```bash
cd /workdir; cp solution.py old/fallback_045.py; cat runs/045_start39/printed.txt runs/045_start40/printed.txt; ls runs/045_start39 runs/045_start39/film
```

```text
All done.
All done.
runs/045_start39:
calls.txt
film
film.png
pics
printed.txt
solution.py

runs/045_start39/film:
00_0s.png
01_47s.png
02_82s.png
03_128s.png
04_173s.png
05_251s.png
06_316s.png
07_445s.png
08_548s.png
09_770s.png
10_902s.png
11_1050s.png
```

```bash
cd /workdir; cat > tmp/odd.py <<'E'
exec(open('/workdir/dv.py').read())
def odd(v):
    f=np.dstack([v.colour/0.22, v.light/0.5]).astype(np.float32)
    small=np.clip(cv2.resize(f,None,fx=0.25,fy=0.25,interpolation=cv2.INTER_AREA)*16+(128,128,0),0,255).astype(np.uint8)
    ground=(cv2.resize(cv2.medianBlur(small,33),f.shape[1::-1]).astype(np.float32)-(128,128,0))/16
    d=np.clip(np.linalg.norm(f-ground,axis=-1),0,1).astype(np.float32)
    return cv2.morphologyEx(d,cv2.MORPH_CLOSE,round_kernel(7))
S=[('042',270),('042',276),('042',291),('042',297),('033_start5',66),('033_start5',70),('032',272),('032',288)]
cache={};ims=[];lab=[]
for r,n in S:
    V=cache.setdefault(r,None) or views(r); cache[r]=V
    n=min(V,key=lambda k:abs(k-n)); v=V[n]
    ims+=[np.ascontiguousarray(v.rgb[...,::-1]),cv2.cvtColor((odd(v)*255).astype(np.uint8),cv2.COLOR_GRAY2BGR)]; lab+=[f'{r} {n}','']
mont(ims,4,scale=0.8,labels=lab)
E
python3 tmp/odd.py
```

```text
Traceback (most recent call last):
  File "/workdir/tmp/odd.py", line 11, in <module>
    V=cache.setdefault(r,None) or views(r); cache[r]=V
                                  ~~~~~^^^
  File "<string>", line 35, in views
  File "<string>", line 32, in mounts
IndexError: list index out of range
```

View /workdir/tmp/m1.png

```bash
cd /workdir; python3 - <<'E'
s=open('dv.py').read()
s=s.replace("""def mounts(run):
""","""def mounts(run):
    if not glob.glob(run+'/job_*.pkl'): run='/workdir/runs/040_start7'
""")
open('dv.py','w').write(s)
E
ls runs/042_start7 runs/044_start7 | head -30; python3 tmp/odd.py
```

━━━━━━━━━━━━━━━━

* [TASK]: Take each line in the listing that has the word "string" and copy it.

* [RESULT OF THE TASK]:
  File "<string>", line 35, in views
  File "<string>", line 32, in mounts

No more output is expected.